De niña, Dorita era la alumna más aventajada de su promoción en el colegio de monjas, la primera de la clase, la que mejor hablaba en inglés, la que no faltaba un solo día. Ganaba premios, medallas, diplomas. Era muy popular. Pero, sobre todo, era la niña más pía del colegio. Nadie rezaba con tanta devoción como ella.
Tal vez porque sentía que el Altísimo la protegía, Dorita no le tenía miedo a nada. Era pía y valiente, devota y arrojada. En su adolescencia, se entregó a dos pasiones, sin perjuicio de cultivar la fe religiosa: correr olas en colchoneta y montar a caballo en competencias de saltos ecuestres. Como su padre era un hacendado rico, Dorita podía darse el lujo de correr olas y montar a caballo después del colegio, y especialmente durante las vacaciones escolares. Su playa preferida era La Herradura.
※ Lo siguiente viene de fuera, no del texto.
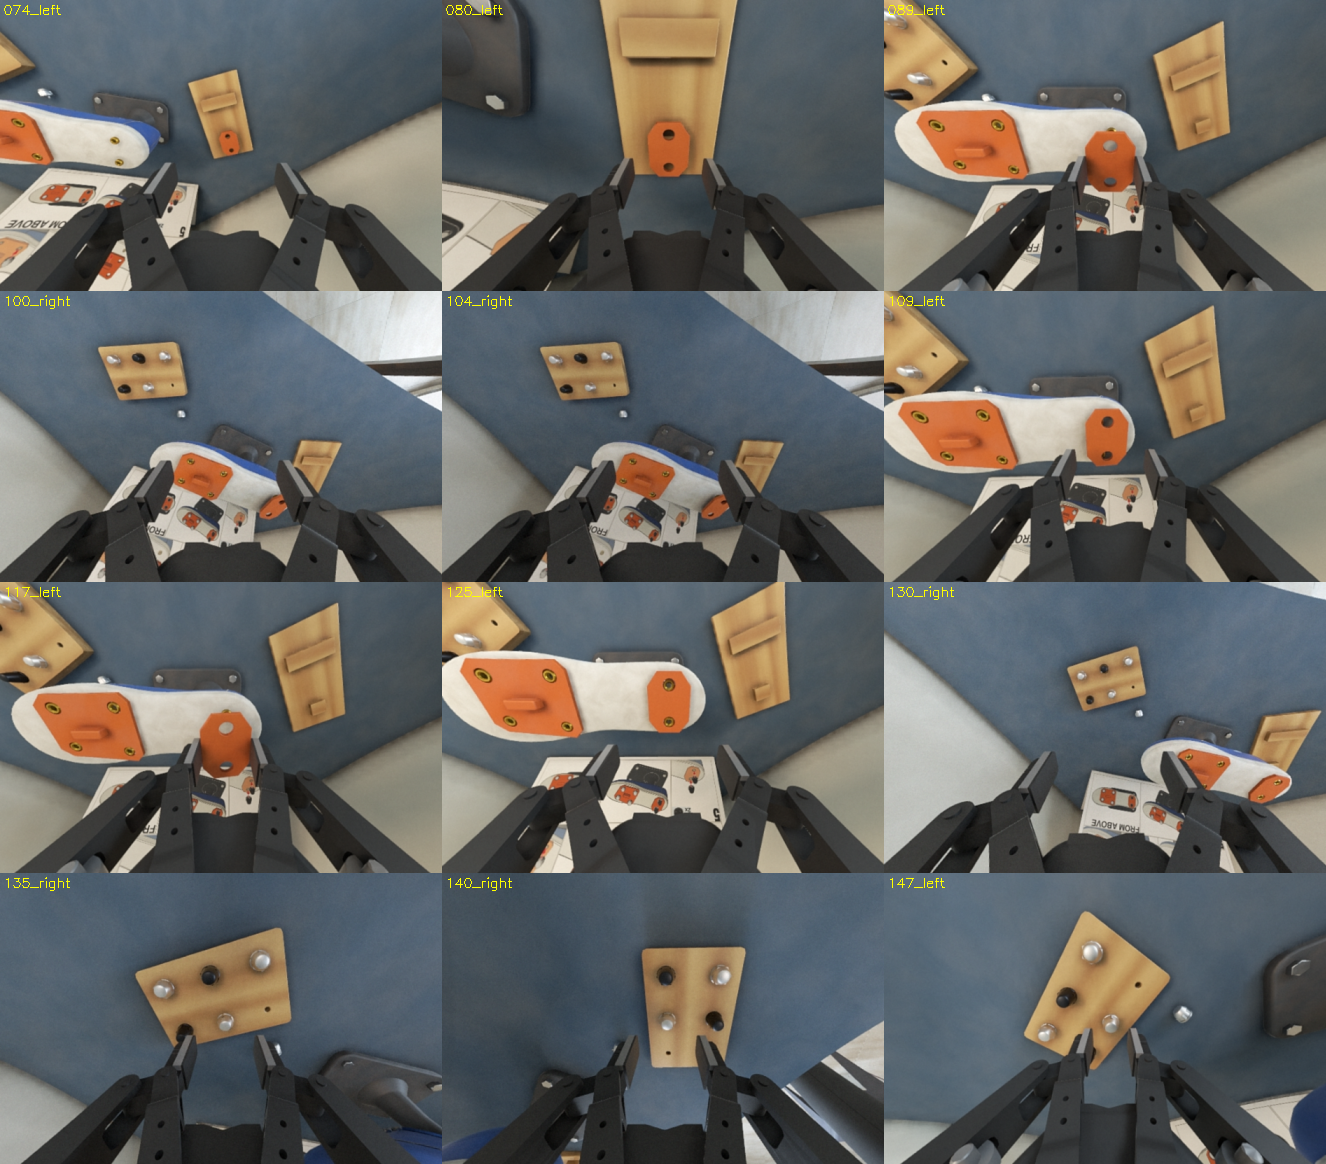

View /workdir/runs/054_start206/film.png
Ni siquiera los bañistas más intrépidos tenían el coraje de meterse tan mar adentro como Dorita, que sobrepasaba la rompiente y buscaba las olas chúcaras para bajarlas sonriendo, en colchoneta. Tampoco tenía miedo a los saltos ecuestres. Ya a los trece años, descollaba como una amazona grácil, osada, corajuda. Montando a horcajadas sobre uno de sus caballos, parecía que volaba, o que ella y el caballo eran un solo cuerpo viviente, perfectamente amalgamado.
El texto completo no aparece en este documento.